Hi I was trying to benchmark this model on TREC DL19 track, I was mainly rerank a ranking I got from another model. Though the metrics seem low and not even matching the metric of original ranking:-

NDGC@5: 0.6620280234158401
NDGC@10: 0.6530871918417204

I'm using pytrec_eval to evaluate, what could be the issue?

Castorini org

Hi @krypticmouse
just fyi I have seen your comments. I am looking into it now, will get back to you asap.

Thanks a lot! Attaching the inference code I used. Maxlen is 180 and bsize is 1 and model is castorini/rankllama-v1-7b-lora-passage:-

        tokenizer = AutoTokenizer.from_pretrained('meta-llama/Llama-2-7b-hf', token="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")
        tokenizer.add_special_tokens({'pad_token': '[PAD]'})
        model = self.get_model(self.model)
        
        assert len(qids) == len(pids), (len(qids), len(pids))

        scores = []

        model.eval()
        with torch.inference_mode():
            with torch.cuda.amp.autocast():
                for offset in tqdm.tqdm(range(0, len(qids), self.bsize), disable=(not show_progress)):
                    endpos = offset + self.bsize

                    queries_ = [f'query: {self.queries[qid]}</s>' for qid in qids[offset:endpos]]
                    passages_ = [f'document: {self.collection[pid]}</s>' for pid in pids[offset:endpos]]

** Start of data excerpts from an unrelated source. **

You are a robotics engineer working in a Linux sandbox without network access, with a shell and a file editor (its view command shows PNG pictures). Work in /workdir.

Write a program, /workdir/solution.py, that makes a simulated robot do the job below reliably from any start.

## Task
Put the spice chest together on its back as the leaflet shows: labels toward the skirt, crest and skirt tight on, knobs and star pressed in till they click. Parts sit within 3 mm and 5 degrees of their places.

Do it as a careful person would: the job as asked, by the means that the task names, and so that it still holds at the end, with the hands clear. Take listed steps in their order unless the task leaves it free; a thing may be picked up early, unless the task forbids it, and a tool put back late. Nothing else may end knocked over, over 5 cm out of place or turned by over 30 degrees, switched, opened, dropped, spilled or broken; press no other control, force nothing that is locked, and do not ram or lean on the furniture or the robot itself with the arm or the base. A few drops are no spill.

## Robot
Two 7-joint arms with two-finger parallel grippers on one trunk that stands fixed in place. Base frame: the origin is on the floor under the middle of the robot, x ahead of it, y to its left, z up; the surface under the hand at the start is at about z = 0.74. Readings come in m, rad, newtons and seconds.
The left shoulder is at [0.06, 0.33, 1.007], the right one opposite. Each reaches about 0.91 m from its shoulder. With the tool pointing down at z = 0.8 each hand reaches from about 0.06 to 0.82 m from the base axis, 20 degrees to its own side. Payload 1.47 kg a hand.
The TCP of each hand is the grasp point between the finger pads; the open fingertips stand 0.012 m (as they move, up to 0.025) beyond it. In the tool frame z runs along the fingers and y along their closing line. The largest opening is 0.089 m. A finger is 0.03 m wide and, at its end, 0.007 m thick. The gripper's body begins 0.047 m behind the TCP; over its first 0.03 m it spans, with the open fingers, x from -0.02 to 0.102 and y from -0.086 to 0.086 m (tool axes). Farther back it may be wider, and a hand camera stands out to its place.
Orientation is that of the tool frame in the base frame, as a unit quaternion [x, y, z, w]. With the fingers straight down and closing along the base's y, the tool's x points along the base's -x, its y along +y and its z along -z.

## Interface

                    features = tokenizer(queries_, passages_, padding='longest', truncation=True,
                                return_tensors='pt', max_length=self.maxlen).to(self.device)

                    batch_scores = model(**features).logits.view(-1, ).float()

                    scores.append(batch_scores)

        scores = torch.tensor(scores)
        scores = scores.tolist()

Hi, @krypticmouse
could you try to change these two lines to:

queries_ = [f'query: {self.queries[qid]}' for qid in qids[offset:endpos]
passages_ = [f'document: {self.collection[pid]}' for pid in pids[offset:endpos]]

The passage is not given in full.